The V-S1 sneaker comes in two versions: one with a pan-African color scheme of red, yellow, black, and green and another with a more subdued gray and black color scheme. Its streamlined, laceless silhouette resurrects the spirit of the early 2000s “V1” velocity soccer cleats, a technical nod to PUMA’s soccer DNA.

Accessories round out the collection. The Micro Grip Bag features the wave pattern seen across the T7 pieces and nods to PUMA’s Formstrip. A black baseball cap with a subtle Ahluwalia badge quietly finishes the lineup.

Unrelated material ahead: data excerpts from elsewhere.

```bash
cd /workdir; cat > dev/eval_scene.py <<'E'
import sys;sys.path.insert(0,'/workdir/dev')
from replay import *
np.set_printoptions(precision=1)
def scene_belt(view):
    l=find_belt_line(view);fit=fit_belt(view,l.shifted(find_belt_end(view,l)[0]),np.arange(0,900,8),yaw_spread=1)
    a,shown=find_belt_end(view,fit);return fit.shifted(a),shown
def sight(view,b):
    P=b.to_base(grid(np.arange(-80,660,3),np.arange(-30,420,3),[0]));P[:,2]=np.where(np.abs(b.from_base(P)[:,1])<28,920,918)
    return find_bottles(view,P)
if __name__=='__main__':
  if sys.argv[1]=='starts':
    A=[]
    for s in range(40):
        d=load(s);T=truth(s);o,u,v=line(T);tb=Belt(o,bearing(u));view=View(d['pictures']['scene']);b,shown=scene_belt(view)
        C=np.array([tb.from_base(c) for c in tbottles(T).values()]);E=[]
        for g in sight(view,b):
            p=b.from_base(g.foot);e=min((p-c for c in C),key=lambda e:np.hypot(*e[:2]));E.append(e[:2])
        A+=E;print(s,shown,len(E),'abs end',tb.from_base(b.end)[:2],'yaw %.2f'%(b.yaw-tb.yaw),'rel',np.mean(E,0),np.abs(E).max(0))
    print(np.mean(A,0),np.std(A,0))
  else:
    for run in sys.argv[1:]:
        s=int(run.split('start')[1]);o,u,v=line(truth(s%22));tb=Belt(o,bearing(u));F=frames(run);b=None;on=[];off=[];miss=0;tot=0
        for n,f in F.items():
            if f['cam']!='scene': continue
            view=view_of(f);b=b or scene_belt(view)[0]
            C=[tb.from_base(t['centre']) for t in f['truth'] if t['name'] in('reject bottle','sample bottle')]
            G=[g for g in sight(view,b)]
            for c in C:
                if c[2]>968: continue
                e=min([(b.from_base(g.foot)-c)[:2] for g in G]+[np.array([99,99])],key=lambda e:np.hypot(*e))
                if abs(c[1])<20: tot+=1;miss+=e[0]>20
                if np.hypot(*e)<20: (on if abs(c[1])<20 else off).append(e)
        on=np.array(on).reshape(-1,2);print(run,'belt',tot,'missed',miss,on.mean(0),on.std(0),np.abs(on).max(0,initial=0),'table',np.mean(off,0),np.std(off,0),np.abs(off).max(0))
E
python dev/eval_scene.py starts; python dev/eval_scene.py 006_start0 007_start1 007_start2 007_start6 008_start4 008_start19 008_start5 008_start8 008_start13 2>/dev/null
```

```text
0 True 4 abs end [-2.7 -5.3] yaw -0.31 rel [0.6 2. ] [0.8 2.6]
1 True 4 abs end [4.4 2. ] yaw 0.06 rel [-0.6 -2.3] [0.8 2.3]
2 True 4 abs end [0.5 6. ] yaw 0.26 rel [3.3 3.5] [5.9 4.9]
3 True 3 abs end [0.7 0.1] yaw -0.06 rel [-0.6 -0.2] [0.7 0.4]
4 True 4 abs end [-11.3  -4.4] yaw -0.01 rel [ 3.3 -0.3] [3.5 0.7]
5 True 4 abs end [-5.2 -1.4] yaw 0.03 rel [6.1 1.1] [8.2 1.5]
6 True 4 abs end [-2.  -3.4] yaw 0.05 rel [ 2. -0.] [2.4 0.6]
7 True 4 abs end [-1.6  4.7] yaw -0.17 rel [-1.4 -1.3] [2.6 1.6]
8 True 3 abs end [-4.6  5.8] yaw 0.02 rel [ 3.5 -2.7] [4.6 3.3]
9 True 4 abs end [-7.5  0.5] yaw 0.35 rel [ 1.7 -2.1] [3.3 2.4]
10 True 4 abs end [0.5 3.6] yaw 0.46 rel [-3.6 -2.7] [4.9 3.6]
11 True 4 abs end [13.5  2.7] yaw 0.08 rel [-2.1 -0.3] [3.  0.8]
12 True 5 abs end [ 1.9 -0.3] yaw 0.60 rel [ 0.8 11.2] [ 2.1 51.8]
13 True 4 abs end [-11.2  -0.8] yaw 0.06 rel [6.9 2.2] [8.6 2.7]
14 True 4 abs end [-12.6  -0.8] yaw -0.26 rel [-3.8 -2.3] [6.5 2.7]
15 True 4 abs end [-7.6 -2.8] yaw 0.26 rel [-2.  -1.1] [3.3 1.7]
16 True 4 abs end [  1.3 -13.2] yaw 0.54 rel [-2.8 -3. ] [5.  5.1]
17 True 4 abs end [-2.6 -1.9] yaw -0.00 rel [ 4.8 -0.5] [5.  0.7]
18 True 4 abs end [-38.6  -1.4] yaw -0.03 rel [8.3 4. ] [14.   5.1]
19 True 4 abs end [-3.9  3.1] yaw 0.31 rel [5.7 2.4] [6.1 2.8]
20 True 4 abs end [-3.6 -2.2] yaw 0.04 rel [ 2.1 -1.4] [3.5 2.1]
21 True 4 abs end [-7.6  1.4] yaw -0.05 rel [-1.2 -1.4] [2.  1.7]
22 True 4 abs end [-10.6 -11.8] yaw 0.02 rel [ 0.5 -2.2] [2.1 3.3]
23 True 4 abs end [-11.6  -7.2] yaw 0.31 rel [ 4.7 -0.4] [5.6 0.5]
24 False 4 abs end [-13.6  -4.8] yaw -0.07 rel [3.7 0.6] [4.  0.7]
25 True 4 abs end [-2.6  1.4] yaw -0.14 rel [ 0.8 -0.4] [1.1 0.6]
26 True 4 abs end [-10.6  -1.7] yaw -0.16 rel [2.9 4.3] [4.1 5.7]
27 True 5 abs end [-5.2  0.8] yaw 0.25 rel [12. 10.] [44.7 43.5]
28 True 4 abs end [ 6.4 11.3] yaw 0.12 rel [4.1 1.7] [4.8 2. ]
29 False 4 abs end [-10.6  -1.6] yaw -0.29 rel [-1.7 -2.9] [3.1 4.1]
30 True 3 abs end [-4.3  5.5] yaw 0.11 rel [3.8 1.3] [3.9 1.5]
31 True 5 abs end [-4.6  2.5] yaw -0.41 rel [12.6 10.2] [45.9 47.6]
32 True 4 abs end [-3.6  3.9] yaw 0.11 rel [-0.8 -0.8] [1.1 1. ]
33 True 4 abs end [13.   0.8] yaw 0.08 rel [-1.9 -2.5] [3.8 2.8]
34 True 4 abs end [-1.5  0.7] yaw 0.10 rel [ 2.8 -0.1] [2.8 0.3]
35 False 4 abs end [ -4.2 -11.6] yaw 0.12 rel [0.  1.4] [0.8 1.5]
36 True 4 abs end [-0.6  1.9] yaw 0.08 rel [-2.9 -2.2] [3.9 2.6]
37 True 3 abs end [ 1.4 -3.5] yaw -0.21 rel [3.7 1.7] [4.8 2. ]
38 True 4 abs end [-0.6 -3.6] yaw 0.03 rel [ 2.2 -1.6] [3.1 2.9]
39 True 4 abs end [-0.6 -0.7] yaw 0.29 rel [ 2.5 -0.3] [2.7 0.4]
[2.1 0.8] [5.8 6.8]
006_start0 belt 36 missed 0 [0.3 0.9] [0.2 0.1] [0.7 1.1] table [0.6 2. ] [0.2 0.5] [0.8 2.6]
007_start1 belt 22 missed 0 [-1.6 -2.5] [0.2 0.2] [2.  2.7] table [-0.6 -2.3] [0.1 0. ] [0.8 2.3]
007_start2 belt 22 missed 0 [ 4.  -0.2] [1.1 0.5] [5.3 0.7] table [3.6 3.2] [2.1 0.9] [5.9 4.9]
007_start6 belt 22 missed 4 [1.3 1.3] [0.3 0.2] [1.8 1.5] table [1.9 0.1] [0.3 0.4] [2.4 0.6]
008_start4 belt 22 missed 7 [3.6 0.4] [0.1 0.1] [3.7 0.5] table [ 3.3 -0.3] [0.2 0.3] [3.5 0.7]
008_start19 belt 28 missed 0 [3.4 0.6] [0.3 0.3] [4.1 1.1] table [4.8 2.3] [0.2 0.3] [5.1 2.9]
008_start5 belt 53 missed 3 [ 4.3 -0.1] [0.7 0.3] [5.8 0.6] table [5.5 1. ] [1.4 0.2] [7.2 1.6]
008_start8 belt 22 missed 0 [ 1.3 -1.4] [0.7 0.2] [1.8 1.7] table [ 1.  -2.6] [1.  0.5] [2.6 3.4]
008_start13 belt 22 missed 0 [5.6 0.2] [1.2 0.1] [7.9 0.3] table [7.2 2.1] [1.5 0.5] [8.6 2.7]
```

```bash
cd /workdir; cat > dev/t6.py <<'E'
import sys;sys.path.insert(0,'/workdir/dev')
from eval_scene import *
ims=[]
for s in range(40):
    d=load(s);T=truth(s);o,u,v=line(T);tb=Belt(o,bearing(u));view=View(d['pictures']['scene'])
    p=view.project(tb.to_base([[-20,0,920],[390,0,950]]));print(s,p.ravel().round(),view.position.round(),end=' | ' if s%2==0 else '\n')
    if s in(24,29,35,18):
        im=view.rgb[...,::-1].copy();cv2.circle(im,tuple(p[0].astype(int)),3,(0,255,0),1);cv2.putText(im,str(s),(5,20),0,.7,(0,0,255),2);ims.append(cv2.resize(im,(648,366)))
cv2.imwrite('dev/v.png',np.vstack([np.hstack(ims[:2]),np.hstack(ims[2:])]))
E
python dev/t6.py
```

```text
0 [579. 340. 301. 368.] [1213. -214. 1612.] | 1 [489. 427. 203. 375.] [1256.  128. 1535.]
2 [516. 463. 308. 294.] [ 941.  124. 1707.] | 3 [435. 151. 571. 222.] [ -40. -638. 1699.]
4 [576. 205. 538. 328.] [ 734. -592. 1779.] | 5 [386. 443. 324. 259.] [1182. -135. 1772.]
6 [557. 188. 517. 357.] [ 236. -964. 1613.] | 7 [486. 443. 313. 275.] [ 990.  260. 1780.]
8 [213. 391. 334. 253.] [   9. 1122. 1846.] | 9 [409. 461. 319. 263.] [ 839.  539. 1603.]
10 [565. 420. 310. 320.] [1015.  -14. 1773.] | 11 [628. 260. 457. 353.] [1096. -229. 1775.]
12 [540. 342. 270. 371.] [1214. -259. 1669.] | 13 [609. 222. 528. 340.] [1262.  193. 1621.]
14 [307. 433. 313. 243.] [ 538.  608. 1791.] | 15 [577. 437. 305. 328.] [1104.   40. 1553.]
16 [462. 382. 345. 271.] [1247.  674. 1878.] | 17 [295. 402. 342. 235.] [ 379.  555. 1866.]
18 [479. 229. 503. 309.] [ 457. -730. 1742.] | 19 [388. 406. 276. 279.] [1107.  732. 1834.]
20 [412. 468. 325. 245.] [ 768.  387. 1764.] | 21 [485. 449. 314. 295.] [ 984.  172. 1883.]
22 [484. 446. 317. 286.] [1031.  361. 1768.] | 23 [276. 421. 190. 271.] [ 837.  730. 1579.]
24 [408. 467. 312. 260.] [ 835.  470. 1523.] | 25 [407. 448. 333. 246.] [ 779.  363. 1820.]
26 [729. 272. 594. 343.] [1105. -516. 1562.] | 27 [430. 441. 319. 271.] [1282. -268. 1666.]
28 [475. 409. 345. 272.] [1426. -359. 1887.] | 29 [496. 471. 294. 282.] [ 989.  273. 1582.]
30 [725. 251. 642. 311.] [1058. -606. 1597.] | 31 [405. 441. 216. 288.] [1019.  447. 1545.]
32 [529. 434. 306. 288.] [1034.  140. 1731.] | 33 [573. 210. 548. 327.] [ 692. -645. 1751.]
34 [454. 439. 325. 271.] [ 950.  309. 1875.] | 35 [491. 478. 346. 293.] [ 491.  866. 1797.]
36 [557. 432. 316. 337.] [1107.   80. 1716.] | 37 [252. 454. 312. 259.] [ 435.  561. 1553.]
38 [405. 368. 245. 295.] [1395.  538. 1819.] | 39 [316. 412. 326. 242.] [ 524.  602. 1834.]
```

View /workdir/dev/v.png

Ahluwalia is clear about what she believes a collaborator’s job should be: “If you’re a smaller brand, I think your job as a collaborator is to push a bigger brand out of its comfort zone and get it to do something that feels true to its essence.”

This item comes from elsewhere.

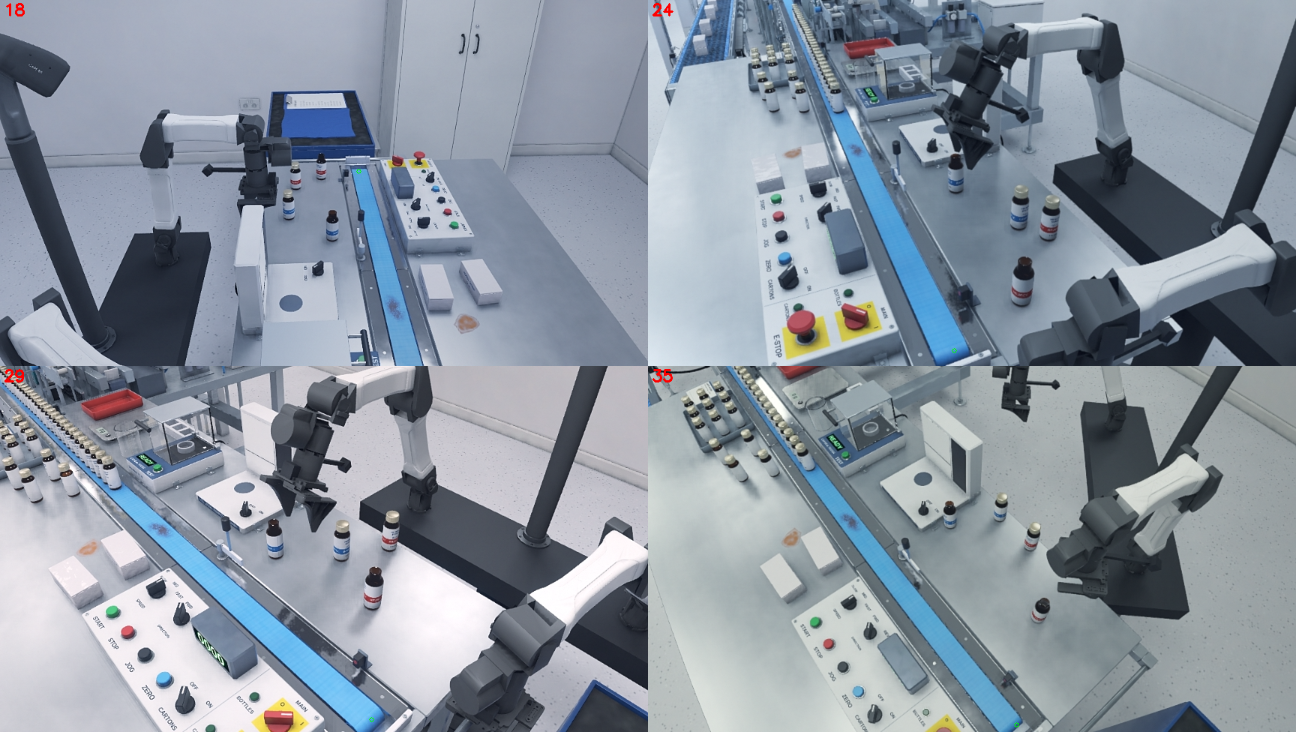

That push is visible throughout the collection. Much of the range is produced using recycled fibers. Ahluwalia worked closely with PUMA’s development team to experiment with new fabrication techniques for footwear and apparel. Here, sustainability isn’t an afterthought or a tagline; it’s built into the construction.
The campaign, shot in Morocco, evokes the same emotional response as the clothes. There are sun-bleached walls, sand-dusted streets, and the unmistakable visual language of African football fandom. Ahluwalia herself put it plainly: “People will see this on the street and know it’s Ahluwalia and PUMA.”



The PUMA x Ahluwalia collection will be available exclusively at the PUMA London Flagship Store and on Ahluwalia.world from April 21, 2026, with wider stockist distribution following on April 22.